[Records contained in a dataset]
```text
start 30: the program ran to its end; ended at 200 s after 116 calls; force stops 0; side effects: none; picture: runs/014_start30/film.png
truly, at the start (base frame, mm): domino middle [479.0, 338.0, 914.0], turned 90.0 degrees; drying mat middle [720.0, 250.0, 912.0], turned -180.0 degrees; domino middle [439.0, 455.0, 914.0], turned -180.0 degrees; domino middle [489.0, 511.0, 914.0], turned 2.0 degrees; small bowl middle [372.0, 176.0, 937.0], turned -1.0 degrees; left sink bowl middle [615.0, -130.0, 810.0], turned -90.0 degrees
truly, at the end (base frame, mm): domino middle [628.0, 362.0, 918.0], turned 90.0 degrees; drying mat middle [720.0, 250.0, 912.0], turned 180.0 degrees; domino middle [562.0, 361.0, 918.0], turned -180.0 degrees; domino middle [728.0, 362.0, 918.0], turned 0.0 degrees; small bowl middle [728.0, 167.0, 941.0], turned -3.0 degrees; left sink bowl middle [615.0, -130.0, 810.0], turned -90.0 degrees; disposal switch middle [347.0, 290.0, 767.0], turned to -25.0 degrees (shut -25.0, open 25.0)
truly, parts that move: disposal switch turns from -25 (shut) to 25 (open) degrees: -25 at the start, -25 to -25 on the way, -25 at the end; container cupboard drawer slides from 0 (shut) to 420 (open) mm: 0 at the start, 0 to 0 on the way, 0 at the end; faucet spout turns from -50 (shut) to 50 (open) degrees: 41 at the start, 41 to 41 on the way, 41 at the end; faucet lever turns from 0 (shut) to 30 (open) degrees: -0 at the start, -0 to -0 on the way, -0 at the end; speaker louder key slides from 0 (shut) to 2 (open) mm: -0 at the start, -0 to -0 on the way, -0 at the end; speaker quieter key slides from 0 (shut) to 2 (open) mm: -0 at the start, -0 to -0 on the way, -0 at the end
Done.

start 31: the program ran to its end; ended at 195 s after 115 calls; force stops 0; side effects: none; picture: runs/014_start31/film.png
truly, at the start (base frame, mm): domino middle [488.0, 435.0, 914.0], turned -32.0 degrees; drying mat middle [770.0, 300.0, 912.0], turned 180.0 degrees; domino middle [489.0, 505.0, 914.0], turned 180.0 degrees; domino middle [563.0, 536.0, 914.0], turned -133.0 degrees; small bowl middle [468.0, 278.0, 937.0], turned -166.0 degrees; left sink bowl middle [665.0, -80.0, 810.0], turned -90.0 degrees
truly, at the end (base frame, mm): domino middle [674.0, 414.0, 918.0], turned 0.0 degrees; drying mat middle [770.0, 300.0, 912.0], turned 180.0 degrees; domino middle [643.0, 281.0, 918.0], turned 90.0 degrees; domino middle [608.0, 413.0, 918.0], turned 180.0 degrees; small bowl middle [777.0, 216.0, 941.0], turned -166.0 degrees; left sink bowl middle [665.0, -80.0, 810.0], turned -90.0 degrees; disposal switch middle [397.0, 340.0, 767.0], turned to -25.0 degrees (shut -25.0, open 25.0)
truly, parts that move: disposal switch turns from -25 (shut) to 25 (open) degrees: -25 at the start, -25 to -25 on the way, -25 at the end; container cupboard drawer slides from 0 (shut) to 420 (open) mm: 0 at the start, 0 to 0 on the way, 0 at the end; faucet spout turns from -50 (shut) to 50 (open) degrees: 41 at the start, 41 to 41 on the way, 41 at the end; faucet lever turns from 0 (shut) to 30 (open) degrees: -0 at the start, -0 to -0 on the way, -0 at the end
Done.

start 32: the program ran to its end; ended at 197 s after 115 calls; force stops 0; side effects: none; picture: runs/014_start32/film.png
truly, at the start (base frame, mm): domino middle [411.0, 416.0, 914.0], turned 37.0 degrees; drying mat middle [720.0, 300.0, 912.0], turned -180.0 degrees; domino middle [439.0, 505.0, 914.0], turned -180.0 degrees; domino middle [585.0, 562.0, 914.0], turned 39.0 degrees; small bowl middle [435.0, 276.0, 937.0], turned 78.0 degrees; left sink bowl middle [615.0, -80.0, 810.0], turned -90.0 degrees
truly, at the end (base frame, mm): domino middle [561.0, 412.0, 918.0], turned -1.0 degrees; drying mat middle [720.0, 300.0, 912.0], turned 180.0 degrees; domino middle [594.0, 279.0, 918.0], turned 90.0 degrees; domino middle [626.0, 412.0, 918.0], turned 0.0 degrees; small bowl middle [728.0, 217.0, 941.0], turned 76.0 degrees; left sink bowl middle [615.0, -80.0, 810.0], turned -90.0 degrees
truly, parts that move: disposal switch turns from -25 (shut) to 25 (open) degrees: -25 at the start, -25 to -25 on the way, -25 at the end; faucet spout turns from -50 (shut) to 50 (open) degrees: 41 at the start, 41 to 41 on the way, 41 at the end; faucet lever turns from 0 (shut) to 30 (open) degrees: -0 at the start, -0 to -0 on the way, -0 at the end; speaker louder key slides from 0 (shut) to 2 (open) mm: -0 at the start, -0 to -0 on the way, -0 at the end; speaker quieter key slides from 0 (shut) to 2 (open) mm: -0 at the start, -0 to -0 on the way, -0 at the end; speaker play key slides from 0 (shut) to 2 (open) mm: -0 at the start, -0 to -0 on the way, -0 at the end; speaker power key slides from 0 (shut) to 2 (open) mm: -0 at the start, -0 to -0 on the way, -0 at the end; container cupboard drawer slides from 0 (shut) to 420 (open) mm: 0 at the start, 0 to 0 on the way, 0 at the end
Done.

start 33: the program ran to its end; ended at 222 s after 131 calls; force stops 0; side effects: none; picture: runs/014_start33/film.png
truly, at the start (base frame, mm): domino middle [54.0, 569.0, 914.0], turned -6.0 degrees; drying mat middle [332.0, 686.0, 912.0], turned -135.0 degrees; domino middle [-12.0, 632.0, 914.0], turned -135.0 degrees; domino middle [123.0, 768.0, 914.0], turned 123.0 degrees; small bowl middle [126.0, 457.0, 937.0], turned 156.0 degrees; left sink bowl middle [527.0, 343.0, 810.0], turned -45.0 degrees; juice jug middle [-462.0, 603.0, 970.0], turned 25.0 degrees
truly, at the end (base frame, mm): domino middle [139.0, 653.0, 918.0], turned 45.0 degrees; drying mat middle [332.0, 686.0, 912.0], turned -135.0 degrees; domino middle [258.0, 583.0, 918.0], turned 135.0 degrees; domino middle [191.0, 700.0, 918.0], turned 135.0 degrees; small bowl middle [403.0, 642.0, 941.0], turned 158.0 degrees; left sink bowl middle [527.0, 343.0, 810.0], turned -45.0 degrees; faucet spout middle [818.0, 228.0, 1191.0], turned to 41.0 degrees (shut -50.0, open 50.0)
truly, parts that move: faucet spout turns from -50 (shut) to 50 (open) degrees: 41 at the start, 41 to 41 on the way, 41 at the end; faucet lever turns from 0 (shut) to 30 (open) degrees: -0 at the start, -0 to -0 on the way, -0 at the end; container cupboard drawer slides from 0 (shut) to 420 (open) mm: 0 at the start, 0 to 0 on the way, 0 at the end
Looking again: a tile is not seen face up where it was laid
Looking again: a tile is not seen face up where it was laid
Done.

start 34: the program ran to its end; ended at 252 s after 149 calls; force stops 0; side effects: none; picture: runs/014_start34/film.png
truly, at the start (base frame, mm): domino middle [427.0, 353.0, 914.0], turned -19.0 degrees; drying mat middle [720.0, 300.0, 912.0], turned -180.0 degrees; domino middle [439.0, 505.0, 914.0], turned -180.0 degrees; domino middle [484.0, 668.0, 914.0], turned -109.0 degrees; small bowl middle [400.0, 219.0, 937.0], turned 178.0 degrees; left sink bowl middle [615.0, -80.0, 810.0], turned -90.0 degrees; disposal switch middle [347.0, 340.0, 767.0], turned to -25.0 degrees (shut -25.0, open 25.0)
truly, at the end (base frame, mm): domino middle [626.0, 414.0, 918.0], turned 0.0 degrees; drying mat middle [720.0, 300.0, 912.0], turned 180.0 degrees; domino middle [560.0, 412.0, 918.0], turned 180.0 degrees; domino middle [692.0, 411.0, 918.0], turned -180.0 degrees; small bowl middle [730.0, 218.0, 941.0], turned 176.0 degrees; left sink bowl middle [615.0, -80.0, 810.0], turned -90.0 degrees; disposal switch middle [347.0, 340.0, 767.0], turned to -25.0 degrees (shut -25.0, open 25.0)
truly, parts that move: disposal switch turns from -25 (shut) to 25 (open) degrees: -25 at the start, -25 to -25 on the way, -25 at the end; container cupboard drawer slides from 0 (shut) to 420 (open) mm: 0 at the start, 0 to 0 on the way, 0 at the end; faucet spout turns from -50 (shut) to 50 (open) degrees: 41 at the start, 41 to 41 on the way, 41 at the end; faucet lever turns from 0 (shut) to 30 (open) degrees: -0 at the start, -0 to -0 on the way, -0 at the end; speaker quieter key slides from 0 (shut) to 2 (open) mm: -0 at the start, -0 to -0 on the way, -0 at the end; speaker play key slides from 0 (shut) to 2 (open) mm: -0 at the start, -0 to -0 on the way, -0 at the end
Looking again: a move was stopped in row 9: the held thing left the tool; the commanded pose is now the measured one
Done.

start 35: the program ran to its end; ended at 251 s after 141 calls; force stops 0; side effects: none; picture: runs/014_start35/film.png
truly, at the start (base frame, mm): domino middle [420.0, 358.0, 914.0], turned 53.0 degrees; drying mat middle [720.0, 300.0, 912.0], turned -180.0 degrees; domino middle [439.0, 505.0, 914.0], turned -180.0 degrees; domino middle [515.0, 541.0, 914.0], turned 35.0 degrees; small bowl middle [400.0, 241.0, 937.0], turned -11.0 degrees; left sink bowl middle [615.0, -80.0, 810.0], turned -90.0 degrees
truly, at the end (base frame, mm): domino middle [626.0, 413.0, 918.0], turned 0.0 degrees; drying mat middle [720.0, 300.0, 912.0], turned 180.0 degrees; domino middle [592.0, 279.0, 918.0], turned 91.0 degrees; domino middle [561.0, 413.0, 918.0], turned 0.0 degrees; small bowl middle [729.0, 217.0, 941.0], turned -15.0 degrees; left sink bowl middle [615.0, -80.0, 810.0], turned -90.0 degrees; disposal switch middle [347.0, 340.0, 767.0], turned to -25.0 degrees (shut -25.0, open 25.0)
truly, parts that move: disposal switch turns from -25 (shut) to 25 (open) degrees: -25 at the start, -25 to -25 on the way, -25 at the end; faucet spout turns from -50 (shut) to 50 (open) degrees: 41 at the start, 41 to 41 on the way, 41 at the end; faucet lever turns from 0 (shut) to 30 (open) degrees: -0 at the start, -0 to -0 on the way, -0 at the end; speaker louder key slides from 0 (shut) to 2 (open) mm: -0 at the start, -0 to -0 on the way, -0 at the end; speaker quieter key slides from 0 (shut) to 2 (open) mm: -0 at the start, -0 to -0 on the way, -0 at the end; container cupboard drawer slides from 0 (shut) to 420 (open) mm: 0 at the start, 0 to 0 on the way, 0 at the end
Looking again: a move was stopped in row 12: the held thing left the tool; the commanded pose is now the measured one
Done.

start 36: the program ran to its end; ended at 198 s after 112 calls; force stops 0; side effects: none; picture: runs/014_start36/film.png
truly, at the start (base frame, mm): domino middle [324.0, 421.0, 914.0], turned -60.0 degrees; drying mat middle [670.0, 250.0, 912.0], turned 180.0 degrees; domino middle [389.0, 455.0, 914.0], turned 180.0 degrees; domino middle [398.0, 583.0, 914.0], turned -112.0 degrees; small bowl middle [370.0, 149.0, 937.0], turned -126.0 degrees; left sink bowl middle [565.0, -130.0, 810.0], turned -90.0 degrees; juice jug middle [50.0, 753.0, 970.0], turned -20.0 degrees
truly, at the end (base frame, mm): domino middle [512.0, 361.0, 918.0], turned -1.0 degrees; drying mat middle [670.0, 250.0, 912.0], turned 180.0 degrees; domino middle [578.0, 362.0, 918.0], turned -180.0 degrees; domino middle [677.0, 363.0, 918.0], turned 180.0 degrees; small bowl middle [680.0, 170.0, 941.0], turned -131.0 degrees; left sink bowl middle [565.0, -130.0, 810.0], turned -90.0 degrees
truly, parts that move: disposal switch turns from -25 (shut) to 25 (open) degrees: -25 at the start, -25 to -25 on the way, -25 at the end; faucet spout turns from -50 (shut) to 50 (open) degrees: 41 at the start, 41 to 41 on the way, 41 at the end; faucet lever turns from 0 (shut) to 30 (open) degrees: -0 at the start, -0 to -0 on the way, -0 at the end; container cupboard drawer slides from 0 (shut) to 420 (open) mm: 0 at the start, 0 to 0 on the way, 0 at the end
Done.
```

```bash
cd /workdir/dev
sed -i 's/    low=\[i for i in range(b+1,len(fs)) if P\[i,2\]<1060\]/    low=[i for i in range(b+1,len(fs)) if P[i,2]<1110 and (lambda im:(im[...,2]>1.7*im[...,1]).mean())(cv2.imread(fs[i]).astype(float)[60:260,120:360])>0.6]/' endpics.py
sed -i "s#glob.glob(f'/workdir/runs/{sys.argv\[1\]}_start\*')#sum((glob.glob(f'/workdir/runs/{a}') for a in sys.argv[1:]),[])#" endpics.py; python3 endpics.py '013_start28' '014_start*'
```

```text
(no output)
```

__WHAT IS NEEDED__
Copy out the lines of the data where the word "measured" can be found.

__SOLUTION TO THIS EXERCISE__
Looking again: a move was stopped in row 9: the held thing left the tool; the commanded pose is now the measured one
Looking again: a move was stopped in row 12: the held thing left the tool; the commanded pose is now the measured one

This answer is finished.